About the work




Les lits, 1997/98
The Beds
Mixed media
Variable dimensions

Christian Boltanski has constructed an installation that comes across as cold and oblique. Placed in a darkened, sterile room lit solely by the sharp glare of the neon tubes, the bed-like sculptures with their different sizes recall incubators, operating tables, autopsy tables, hospital beds, deathbeds or coffins.

The added effect of the incubators' associations to infants and the pervasive bleakness exuded by the hospital bed-like sculptures imbues the work with an ominous and morbid expression.
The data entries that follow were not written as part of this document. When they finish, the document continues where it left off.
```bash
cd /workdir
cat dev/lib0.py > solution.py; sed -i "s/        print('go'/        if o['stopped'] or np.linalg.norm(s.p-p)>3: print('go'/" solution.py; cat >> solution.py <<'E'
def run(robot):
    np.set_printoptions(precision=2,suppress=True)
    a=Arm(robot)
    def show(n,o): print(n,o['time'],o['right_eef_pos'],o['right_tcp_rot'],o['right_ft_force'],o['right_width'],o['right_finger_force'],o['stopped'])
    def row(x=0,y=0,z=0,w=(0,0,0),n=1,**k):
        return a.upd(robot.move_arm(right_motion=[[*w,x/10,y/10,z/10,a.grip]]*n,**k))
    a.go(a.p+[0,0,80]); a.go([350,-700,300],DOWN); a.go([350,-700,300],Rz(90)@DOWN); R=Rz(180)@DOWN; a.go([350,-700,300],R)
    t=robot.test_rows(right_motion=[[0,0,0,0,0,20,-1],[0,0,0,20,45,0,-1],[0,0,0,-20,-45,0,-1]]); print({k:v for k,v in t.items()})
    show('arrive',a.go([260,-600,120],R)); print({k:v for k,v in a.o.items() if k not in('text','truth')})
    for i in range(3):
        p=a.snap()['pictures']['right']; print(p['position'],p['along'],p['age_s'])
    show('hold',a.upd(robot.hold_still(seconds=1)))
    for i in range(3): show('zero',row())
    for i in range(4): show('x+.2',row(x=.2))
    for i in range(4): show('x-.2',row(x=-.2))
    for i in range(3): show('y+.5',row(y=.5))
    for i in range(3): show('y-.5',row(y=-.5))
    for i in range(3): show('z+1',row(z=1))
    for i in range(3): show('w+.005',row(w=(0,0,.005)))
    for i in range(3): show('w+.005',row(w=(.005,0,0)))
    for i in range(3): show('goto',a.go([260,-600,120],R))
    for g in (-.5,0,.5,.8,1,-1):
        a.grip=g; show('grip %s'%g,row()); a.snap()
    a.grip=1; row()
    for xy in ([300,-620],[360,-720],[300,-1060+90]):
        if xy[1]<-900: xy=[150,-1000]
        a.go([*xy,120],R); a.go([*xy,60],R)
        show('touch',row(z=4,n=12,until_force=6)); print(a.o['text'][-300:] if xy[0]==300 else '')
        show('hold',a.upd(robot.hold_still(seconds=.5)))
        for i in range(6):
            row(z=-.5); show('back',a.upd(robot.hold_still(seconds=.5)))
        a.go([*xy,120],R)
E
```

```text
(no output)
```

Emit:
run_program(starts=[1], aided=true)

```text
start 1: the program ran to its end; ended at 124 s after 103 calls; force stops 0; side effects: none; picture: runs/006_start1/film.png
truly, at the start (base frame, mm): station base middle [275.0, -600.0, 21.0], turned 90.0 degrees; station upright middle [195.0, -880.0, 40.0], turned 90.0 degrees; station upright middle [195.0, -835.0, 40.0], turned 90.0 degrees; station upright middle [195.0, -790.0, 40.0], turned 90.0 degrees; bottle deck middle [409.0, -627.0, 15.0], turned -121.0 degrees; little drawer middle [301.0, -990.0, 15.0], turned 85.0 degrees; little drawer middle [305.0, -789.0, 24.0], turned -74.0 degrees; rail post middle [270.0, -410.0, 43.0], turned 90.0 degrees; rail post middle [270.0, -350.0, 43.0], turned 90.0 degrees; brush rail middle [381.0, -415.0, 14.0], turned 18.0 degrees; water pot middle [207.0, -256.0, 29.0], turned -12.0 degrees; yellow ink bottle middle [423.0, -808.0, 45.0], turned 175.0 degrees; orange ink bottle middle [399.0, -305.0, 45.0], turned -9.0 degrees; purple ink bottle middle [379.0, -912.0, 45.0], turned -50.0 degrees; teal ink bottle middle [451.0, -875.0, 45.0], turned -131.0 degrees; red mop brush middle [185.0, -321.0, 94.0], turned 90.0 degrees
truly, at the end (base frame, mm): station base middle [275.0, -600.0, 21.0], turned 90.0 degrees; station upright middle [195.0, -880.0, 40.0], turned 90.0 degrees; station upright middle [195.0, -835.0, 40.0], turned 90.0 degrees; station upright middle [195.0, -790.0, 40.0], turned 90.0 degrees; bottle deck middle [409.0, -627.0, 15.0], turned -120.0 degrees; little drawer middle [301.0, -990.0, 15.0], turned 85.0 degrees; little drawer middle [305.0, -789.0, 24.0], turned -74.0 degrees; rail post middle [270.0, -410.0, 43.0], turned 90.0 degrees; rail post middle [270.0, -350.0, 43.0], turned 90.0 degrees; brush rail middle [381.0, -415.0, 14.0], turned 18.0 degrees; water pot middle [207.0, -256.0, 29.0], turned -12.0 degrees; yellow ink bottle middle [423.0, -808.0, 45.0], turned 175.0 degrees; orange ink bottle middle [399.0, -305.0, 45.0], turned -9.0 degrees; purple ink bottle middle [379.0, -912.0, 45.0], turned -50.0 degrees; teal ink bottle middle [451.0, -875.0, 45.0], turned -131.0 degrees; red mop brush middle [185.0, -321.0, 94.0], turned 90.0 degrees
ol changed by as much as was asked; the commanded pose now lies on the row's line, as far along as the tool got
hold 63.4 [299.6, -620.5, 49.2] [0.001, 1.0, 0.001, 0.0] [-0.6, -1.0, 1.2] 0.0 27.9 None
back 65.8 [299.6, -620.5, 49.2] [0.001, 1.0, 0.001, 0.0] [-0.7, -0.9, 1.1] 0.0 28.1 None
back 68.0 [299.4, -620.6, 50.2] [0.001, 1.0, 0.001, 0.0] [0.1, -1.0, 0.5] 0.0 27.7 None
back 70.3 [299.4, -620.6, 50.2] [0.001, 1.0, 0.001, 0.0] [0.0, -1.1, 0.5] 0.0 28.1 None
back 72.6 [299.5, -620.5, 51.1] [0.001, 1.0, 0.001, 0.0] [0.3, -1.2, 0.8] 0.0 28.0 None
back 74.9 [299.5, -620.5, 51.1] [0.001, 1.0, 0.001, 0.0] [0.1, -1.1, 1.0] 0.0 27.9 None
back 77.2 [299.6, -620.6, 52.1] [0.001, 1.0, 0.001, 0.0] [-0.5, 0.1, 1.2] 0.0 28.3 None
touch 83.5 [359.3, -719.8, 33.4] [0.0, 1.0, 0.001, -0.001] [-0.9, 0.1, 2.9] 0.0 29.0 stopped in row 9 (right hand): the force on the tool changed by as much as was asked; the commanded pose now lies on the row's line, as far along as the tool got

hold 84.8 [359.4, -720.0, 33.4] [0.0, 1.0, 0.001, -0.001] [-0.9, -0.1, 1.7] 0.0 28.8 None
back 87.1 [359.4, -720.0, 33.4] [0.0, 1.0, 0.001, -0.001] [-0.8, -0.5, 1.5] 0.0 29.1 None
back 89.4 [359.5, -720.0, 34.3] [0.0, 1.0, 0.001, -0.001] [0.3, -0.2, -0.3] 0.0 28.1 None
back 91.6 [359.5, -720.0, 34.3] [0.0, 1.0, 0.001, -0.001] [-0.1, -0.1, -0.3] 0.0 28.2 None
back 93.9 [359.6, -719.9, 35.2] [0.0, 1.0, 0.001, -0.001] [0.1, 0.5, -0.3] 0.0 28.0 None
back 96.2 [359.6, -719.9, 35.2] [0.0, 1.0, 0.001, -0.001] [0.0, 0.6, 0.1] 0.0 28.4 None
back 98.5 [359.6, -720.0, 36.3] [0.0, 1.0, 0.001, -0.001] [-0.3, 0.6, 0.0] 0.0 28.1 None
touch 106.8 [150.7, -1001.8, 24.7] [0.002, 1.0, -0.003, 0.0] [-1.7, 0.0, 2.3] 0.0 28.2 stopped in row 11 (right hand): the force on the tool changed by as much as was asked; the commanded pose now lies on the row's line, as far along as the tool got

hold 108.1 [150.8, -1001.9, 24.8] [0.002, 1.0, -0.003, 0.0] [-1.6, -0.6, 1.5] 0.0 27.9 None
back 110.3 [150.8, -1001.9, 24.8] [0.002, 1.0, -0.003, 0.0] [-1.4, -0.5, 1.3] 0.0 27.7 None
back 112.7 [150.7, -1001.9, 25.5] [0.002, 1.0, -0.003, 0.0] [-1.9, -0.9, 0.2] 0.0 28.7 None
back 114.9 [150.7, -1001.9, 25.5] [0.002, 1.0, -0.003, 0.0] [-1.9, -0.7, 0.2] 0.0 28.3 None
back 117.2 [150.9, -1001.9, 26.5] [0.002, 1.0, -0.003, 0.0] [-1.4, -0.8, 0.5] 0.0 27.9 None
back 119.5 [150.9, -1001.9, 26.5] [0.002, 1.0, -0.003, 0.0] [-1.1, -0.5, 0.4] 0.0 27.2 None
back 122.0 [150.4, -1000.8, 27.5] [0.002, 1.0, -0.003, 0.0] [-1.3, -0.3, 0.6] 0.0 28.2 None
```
The beds signify the origin of life by way of their small size but the opposite meaning is called forth as well because they resemble a cross between operating and autopsy tables. They seem to be making the point that all we know is that we are born and must die.

Some of the beds appear to have been used whereas others suggest that clandestine experiments are being conducted underneath the tent-like plastic constructions. The room and the metal beds are abandoned by everyone but the onlooker. Our immediate, emotional response to the installation is the core of the work. Projecting ourselves into the room we can relate to our own life and death.

The sense of menace is heightened by being the only living person in the room: all the beds are empty, pillows and duvets having replaced the human body while making us wonder where the occupants of the beds have gone. Boltanski emphasises the absence of the living by employing cold, sterile materials that contrast sharply with human warmth and care.*

Christian Boltanski's art in general
Boltanski’s works deal with memories and the past and with how we hold on to reminiscences. He employs objects that all refer to a lived life, e.g. second-hand clothes and family snapshots. The results are evocative installations that set up vivid contrasts: light vs darkness, life vs death, presence vs absence, organic vs mechanic.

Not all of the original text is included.